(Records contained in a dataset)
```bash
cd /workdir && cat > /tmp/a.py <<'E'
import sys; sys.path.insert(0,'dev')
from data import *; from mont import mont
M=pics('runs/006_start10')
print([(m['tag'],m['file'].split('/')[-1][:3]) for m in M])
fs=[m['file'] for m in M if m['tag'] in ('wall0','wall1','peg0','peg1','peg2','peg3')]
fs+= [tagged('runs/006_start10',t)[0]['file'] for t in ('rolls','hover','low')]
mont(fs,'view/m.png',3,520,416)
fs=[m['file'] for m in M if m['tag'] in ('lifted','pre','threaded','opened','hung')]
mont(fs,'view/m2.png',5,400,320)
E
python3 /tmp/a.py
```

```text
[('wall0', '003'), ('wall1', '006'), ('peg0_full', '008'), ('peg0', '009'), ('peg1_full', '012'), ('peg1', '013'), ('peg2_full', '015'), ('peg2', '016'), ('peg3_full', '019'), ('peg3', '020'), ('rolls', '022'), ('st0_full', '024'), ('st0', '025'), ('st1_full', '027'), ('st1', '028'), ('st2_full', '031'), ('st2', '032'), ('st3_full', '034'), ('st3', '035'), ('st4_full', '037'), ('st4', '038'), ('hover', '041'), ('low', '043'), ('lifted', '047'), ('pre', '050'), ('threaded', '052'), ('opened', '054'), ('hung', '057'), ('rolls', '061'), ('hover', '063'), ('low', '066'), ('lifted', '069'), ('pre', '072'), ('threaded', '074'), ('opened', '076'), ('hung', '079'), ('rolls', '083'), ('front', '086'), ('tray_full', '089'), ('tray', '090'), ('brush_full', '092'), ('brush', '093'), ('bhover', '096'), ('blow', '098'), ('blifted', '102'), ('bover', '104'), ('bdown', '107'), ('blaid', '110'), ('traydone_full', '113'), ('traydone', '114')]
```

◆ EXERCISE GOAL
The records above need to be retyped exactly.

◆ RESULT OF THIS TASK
```bash
cd /workdir && cat > /tmp/a.py <<'E'
import sys; sys.path.insert(0,'dev')
from data import *; from mont import mont
M=pics('runs/006_start10')
print([(m['tag'],m['file'].split('/')[-1][:3]) for m in M])
fs=[m['file'] for m in M if m['tag'] in ('wall0','wall1','peg0','peg1','peg2','peg3')]
fs+= [tagged('runs/006_start10',t)[0]['file'] for t in ('rolls','hover','low')]
mont(fs,'view/m.png',3,520,416)
fs=[m['file'] for m in M if m['tag'] in ('lifted','pre','threaded','opened','hung')]
mont(fs,'view/m2.png',5,400,320)
E
python3 /tmp/a.py
```

```text
[('wall0', '003'), ('wall1', '006'), ('peg0_full', '008'), ('peg0', '009'), ('peg1_full', '012'), ('peg1', '013'), ('peg2_full', '015'), ('peg2', '016'), ('peg3_full', '019'), ('peg3', '020'), ('rolls', '022'), ('st0_full', '024'), ('st0', '025'), ('st1_full', '027'), ('st1', '028'), ('st2_full', '031'), ('st2', '032'), ('st3_full', '034'), ('st3', '035'), ('st4_full', '037'), ('st4', '038'), ('hover', '041'), ('low', '043'), ('lifted', '047'), ('pre', '050'), ('threaded', '052'), ('opened', '054'), ('hung', '057'), ('rolls', '061'), ('hover', '063'), ('low', '066'), ('lifted', '069'), ('pre', '072'), ('threaded', '074'), ('opened', '076'), ('hung', '079'), ('rolls', '083'), ('front', '086'), ('tray_full', '089'), ('tray', '090'), ('brush_full', '092'), ('brush', '093'), ('bhover', '096'), ('blow', '098'), ('blifted', '102'), ('bover', '104'), ('bdown', '107'), ('blaid', '110'), ('traydone_full', '113'), ('traydone', '114')]
```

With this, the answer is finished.